For couples undergoing IVF treatment, an embryo transfer is like the finish line - after ovarian stimulation for the release of healthy eggs, the eggs are very carefully collected, fertilised 'in vitro', and introduced into the uterine cavity after laboratory cultivation. How does the embryo implant in the uterus?

Once the embryos are introduced into the uterus, it usually takes about 10 days for hCG levels to be high enough to be detected by a pregnancy test. However, many women have no idea what goes on inside their body during this ‘waiting’ period. We can’t look inside, so let’s at least describe what goes on after a successful embryo transfer.

Embryo implantation day by day

Day 1: The embryo as a hatching blastocyst (it reaches this state after five days of cultivation in the laboratory) begins to hatch and its cells continue to divide.
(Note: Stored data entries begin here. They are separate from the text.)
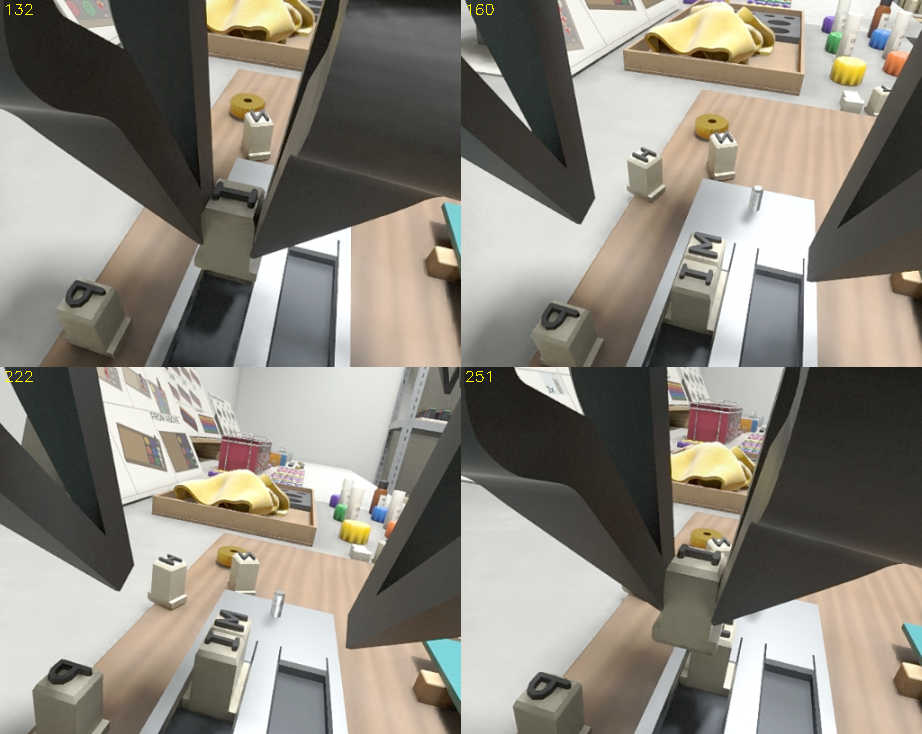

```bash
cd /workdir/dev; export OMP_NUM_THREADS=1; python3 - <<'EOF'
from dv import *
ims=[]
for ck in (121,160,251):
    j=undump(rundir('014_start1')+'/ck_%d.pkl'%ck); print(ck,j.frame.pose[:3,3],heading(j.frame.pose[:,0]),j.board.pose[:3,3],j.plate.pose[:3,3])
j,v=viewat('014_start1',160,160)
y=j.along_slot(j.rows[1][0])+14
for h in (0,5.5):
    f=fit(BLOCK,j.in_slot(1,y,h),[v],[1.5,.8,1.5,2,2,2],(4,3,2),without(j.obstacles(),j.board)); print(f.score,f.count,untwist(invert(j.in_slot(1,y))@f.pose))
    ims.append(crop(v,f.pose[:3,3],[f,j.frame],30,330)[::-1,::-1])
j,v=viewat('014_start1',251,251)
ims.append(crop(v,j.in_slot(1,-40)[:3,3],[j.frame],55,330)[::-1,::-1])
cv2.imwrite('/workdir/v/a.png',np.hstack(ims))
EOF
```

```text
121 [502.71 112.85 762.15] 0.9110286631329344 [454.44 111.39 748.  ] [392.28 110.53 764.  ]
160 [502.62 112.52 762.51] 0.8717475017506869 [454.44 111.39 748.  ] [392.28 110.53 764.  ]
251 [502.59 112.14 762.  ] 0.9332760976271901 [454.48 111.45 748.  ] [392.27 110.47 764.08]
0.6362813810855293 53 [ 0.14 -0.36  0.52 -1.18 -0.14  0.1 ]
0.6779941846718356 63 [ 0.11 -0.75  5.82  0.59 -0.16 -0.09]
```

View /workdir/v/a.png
Day 2: The blastocyst continues to hatch and once it’s hatched (‘out of the shell’) it begins to attach to the uterine lining – this step is absolutely crucial for a successful pregnancy.

Day 3: The blastocyst bores deeper into the uterine lining and implantation (embryo nesting) begins. Because the uterine lining is richly perfused, spotting or light bleeding may occur at this time. If you experience this, don’t worry – this isn’t a bad sign. About 20-40% of women experience this in early pregnancy regardless of the method of conception.

Day 4: At this point, the blastocyst is so deep that it connects to the blood supply in the endometrium (uterine lining). Some women may experience heavier bleeding at this time, but you don’t need to worry if you don’t experience any spotting or bleeding at all.

Day 5: The embryo implantation, or nesting, is now complete, and the embryo continues to develop allong with cells that will eventually turn into the placenta.

Day 6: Placenta cells release hCG, which is the hormone detected by pregnancy tests.  This hormone triggers increased progesterone production in the first trimester, which ensures that the uterine lining grows and keeps the foetus growing.

Day 7: The continuing development of the placenta releases even higher levels of hCG into the bloodstream.

How can you improve your chances of successful embryo implantation?

The days following an embryo transfer are full of hope as well as worrying. For many women, the two-week wait to find out if the embryo has ‘nested’ seems to last forever, and it’s only natural that they want to do everything they can to make sure it works. However, the belief that you should stay in bed for a few days or lie in strange positions is just a myth.

Although you shouldn’t overdo it after an embryo transfer, this just means you should avoid extremes: forget about excessive exercise (instead, go for a walk), don’t lift anything heavy and don’t take hot baths – this could damage the development of the embryo. Until the 10th day after the embryo transfer, you should shower with water that is ‘just right’ and focus on activities that you enjoy – only then will you avoid excessive self-observation and help the waiting period go faster.